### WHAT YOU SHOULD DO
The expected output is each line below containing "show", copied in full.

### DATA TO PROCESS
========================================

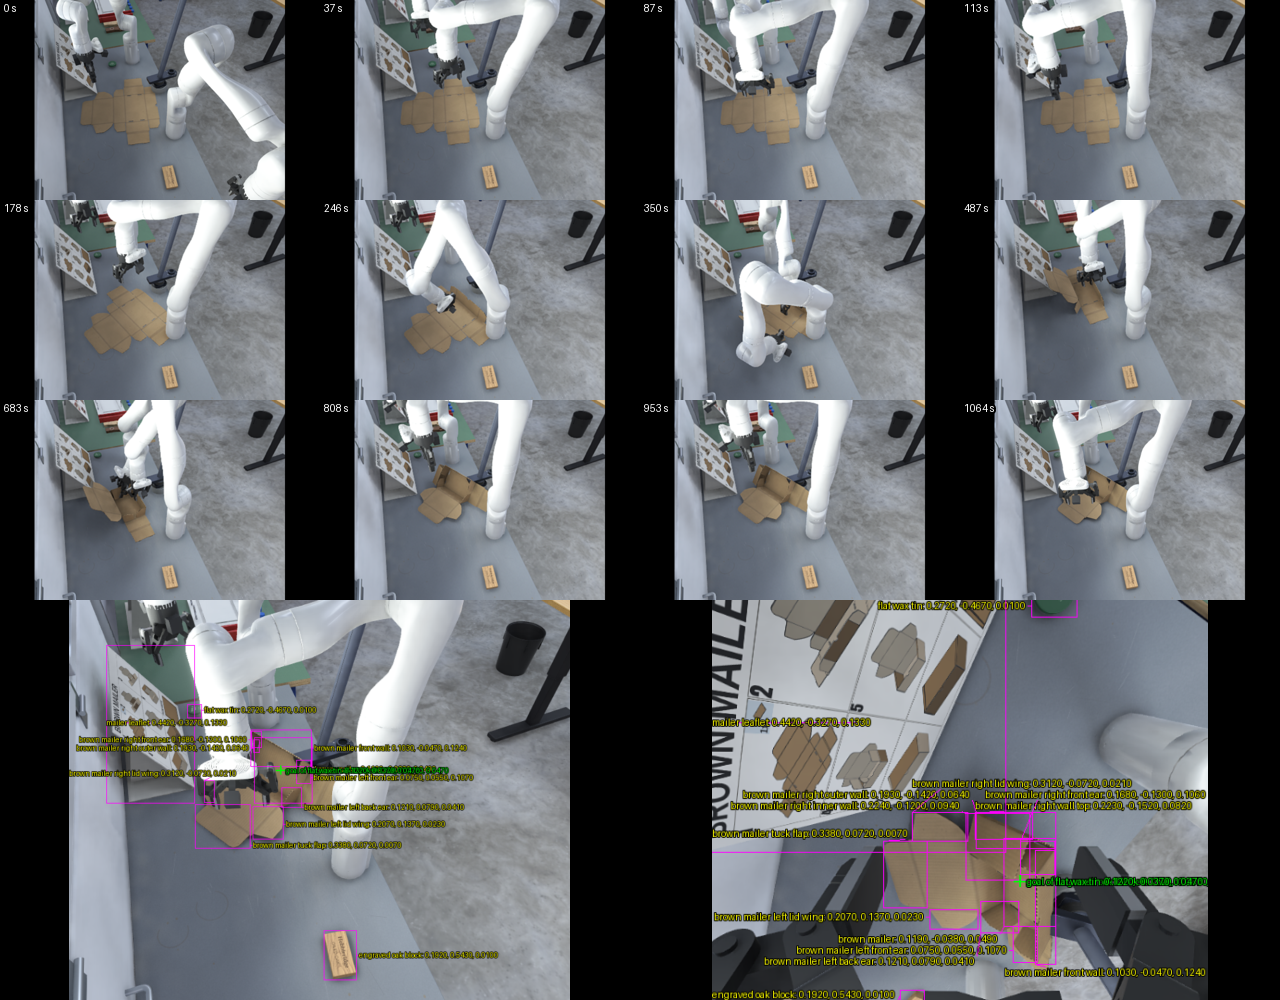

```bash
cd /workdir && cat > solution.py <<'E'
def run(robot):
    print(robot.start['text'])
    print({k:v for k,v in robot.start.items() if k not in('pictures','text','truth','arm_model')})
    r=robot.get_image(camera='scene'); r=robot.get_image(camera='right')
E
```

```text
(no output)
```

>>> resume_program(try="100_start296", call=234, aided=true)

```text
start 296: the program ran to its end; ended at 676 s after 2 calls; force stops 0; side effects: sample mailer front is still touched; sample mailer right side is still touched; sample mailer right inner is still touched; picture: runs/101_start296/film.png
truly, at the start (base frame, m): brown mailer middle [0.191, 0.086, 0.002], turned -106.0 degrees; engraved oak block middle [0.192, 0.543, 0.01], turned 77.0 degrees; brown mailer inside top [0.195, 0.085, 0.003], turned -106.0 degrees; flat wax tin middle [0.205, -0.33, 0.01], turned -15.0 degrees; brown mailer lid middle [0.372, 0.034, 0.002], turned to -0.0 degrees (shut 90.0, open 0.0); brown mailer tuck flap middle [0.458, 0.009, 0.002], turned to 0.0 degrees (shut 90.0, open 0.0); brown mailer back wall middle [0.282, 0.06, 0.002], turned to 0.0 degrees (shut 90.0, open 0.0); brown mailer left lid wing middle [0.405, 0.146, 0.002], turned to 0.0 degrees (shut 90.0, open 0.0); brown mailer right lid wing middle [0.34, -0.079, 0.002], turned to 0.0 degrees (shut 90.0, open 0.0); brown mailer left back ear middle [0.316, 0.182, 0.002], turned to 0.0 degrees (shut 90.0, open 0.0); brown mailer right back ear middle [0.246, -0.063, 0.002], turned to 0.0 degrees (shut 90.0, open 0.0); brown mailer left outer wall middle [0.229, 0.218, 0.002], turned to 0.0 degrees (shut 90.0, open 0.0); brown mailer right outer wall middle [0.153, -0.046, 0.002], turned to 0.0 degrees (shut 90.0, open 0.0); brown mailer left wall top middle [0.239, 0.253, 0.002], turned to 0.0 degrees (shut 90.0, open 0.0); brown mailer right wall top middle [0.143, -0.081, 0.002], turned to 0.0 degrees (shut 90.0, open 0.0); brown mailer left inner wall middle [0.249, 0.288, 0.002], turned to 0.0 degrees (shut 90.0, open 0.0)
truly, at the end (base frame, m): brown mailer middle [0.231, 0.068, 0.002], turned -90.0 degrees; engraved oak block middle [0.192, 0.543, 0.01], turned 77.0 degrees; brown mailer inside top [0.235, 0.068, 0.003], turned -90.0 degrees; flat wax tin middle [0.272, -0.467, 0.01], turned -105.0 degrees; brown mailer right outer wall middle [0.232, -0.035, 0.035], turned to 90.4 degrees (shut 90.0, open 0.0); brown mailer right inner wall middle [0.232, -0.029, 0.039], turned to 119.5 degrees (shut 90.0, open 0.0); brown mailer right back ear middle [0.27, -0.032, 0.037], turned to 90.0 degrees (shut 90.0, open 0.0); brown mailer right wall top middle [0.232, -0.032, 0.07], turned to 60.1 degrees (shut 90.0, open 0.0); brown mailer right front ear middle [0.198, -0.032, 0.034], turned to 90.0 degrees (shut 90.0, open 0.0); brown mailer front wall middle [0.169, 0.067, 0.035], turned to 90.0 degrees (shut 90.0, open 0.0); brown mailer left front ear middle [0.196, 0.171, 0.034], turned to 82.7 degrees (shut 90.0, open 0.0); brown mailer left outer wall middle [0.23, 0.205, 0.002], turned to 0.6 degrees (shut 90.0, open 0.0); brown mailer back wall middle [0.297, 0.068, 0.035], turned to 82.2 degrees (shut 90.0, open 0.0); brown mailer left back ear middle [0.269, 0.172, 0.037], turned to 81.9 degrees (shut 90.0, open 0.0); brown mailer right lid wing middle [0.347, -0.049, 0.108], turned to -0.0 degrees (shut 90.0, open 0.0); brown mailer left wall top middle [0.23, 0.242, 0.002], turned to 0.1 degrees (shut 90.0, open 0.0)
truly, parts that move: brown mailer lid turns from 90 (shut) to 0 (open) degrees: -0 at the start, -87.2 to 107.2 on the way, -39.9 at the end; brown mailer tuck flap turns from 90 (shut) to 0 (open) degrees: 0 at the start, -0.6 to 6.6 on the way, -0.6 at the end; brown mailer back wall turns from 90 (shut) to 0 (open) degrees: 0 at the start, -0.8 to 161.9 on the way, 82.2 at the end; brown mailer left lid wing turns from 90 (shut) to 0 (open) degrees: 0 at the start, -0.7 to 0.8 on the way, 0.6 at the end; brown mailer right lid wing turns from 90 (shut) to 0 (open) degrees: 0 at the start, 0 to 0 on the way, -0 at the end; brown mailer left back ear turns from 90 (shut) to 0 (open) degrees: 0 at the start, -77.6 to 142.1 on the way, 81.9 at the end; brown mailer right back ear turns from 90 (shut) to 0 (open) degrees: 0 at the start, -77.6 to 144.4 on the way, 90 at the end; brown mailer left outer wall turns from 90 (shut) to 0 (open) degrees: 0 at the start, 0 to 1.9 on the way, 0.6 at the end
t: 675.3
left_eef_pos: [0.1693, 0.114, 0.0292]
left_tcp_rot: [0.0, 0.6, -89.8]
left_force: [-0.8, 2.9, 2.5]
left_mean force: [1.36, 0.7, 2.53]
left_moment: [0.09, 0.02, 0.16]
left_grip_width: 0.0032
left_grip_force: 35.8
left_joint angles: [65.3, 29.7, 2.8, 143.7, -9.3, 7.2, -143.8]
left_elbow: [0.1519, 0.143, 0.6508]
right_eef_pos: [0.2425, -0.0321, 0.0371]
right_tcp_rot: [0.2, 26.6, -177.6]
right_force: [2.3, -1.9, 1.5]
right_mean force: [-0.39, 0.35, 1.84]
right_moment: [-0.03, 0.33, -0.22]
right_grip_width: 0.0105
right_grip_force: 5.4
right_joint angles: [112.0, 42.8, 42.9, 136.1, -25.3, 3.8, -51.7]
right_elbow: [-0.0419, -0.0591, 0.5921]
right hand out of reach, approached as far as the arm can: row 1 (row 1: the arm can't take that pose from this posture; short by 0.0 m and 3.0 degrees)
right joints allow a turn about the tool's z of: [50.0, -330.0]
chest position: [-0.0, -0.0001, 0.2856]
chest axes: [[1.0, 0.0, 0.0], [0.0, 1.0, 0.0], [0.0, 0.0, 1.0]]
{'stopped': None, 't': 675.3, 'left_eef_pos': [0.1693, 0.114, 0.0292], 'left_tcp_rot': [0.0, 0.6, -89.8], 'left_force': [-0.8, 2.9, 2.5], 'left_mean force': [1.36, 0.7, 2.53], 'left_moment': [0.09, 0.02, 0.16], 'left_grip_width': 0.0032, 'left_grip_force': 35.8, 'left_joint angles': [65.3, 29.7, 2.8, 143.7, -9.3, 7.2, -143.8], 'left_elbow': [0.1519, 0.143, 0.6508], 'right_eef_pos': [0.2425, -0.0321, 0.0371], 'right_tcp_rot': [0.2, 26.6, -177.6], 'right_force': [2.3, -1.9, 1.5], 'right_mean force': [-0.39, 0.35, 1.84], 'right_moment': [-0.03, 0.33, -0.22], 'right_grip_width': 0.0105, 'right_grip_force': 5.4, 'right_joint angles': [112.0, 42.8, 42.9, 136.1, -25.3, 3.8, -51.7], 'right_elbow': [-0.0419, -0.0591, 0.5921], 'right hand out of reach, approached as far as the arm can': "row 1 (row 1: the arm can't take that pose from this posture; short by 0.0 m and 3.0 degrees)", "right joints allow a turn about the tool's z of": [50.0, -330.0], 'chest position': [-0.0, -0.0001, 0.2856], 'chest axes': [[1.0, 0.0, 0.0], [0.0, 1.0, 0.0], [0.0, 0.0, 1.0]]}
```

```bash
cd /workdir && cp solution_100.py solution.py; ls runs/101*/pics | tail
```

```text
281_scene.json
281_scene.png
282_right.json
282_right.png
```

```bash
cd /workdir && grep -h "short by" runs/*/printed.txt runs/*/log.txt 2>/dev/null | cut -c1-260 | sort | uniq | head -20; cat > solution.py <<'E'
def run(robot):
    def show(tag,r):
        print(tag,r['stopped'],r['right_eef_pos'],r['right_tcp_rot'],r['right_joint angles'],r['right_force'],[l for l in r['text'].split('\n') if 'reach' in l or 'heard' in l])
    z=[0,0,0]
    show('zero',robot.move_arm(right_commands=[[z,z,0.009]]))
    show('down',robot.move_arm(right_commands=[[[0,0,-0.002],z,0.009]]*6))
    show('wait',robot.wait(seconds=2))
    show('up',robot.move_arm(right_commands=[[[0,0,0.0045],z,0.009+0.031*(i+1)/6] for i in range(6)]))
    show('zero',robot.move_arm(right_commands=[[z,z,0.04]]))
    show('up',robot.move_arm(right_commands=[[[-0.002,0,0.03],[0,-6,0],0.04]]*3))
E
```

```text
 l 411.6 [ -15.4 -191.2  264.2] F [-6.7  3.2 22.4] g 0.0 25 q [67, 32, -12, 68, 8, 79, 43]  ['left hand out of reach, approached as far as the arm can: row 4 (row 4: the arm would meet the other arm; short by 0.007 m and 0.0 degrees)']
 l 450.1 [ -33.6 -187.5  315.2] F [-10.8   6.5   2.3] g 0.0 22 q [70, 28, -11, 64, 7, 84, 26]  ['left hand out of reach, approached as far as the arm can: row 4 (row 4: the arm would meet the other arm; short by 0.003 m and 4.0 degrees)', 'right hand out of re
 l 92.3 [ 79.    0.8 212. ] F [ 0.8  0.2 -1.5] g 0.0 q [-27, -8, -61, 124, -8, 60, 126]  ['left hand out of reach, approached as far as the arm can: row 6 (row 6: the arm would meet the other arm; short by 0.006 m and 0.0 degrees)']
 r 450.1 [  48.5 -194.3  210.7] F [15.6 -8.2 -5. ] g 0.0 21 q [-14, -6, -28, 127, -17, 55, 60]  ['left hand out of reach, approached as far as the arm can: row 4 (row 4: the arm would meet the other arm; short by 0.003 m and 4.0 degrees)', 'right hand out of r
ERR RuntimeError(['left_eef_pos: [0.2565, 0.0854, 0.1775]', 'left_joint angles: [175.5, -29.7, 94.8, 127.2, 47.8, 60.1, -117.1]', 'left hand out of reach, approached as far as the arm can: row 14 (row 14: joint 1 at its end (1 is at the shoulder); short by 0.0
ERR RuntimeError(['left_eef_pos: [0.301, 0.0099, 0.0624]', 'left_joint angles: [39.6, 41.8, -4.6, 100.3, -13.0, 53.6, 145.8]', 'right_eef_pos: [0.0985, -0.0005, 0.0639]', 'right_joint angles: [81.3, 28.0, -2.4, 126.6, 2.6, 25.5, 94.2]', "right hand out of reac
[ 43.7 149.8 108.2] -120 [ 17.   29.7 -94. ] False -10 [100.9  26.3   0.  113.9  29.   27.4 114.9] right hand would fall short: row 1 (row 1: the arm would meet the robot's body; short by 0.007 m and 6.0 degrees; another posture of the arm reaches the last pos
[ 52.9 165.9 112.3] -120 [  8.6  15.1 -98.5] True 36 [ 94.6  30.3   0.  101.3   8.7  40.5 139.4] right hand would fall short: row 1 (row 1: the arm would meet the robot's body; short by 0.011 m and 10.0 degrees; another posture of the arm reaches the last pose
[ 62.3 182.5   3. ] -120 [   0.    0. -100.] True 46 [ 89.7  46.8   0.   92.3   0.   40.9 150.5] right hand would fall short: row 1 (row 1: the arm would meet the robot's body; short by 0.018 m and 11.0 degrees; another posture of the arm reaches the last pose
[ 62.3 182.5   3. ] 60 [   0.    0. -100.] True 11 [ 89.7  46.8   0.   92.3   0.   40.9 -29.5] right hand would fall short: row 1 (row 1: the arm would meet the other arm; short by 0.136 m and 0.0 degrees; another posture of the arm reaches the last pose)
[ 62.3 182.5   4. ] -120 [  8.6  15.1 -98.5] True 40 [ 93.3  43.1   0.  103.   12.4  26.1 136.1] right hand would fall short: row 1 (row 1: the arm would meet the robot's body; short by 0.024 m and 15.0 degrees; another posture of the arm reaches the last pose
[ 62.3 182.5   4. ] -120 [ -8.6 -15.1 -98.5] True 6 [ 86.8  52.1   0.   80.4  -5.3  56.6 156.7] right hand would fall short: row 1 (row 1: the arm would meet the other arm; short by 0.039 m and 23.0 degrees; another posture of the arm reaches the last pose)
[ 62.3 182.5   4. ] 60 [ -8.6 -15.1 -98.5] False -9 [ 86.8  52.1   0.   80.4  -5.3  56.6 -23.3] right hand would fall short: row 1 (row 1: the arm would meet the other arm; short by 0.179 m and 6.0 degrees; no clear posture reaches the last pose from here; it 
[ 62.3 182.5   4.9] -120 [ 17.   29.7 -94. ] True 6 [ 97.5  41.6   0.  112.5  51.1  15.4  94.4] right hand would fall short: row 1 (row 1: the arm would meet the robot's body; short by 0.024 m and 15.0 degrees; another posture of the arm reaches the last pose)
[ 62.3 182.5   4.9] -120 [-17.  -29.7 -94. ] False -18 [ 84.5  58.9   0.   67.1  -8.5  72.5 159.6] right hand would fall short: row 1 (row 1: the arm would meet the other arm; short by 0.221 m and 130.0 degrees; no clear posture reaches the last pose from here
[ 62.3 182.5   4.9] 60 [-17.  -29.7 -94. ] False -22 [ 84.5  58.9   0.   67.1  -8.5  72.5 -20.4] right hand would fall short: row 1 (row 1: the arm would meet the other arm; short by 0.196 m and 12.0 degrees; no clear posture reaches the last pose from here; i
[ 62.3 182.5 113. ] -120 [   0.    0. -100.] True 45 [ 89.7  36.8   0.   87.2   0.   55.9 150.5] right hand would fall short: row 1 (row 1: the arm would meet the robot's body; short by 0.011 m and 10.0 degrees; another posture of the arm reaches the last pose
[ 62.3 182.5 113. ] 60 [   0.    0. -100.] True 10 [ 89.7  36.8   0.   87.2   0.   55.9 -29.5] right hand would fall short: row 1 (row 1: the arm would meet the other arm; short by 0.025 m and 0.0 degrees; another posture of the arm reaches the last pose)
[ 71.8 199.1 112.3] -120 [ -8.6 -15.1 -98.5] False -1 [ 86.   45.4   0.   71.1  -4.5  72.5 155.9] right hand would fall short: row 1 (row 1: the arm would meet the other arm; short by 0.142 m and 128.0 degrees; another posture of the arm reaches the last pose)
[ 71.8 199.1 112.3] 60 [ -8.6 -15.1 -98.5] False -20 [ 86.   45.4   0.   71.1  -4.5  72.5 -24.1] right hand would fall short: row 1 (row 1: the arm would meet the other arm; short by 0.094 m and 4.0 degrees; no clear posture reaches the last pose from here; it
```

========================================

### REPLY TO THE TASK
    def show(tag,r):
    show('zero',robot.move_arm(right_commands=[[z,z,0.009]]))
    show('down',robot.move_arm(right_commands=[[[0,0,-0.002],z,0.009]]*6))
    show('wait',robot.wait(seconds=2))
    show('up',robot.move_arm(right_commands=[[[0,0,0.0045],z,0.009+0.031*(i+1)/6] for i in range(6)]))
    show('zero',robot.move_arm(right_commands=[[z,z,0.04]]))
    show('up',robot.move_arm(right_commands=[[[-0.002,0,0.03],[0,-6,0],0.04]]*3))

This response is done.